Gutachten

Frauen fördern ohne Männer zu diskriminieren

Wer Frauen fördert, darf Männer nicht diskriminieren. Das Bundesministerium für Bildung und Forschung (BMBF) hat dazu das Gutachten "Rechtliche Grundlagen für Maßnahmen zur Förderung der Chancengleichheit in der Wissenschaft" veröffentlicht. Es beleuchtet die aktuelle Rechtslage im Hinblick auf die Möglichkeiten des Staates, eine gleichstellungsorientierte Wissenschaftspolitik zu betreiben.

08.03.2011 Pressemeldung Bundesministerium für Bildung und Forschung

"Ich wünsche mir mehr Professorinnen, mehr Wissenschaftlerinnen, mehr Nobelpreisträgerinnen", sagte Bundesforschungsministerin Annette Schavan anlässlich des Weltfrauentags. "Ich werde mich weiter dafür einsetzen, die Karrierechancen für Frauen in Wissenschaft und Forschung zu verbessern. Hierfür brauchen wir eine Förderung, die zielführend ist - und gleichzeitig auch juristisch unangreifbar."

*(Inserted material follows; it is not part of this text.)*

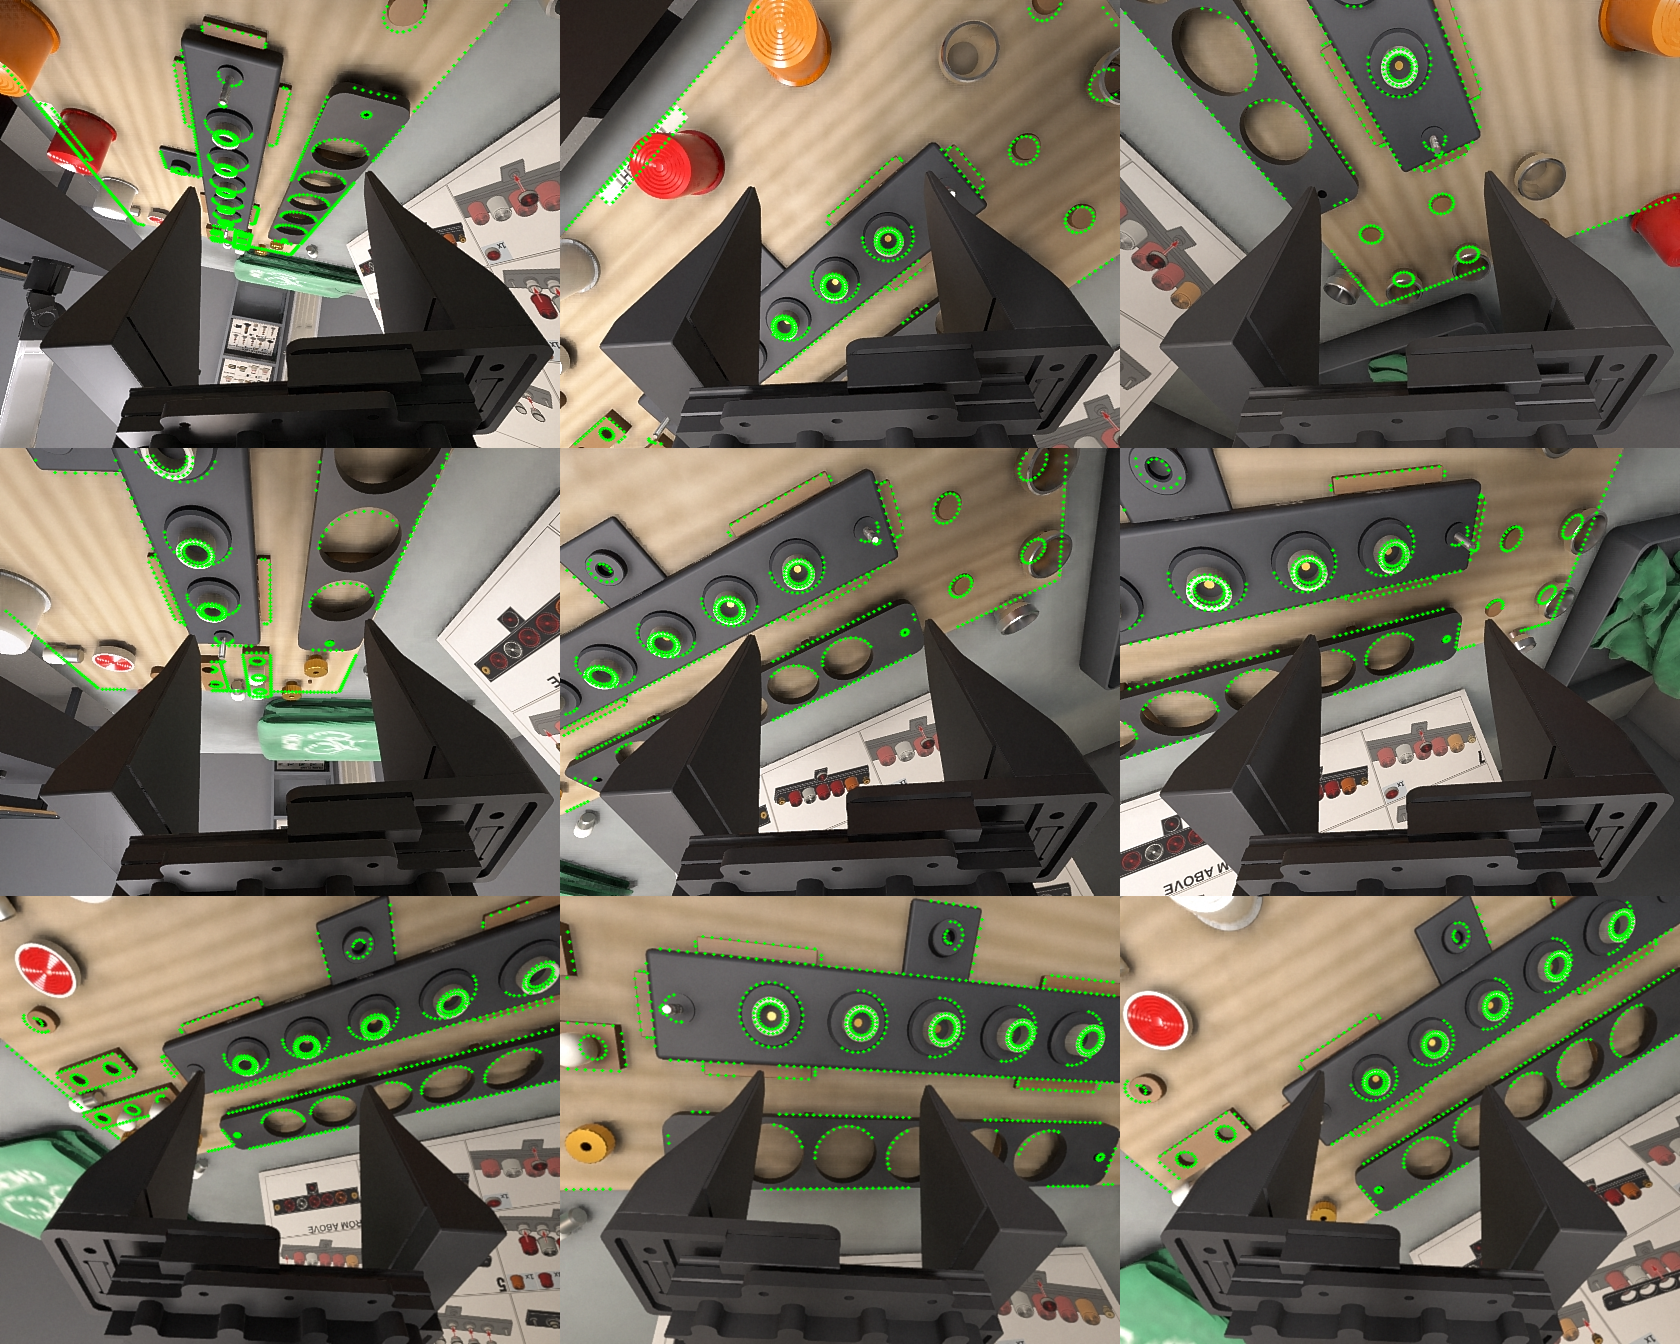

Das Gutachten kommt zu dem Ergebnis, dass Förderinstrumente, die ausschließlich für Frauen gelten, rechtlich zulässig sind, wenn sie transparent, nachprüfbar und in sich diskriminierungsfrei sind. So ist die Anzahl der Publikationen beispielsweise ein in sich diskriminierungsfreies Kriterium, während die zeitliche Verfügbarkeit, ob jemand also Vollzeit oder Teilzeit arbeitet, in der Regel Frauen benachteiligt - also nicht in sich diskriminierungsfrei ist. Auch dürfen Förderinstrumente, die ausschließlich für Frauen gelten, keinen Automatismus enthalten: Eine Wissenschaftlerin oder Professorin darf also nicht nur aufgrund ihres Geschlechts eingestellt werden. Vielmehr wird die Zuwendung erst dann geleistet, wenn eine Frau aufgrund transparenter und diskriminierungsfreier fachlicher Kriterien als geeignete Kandidatin ausgewählt wurde.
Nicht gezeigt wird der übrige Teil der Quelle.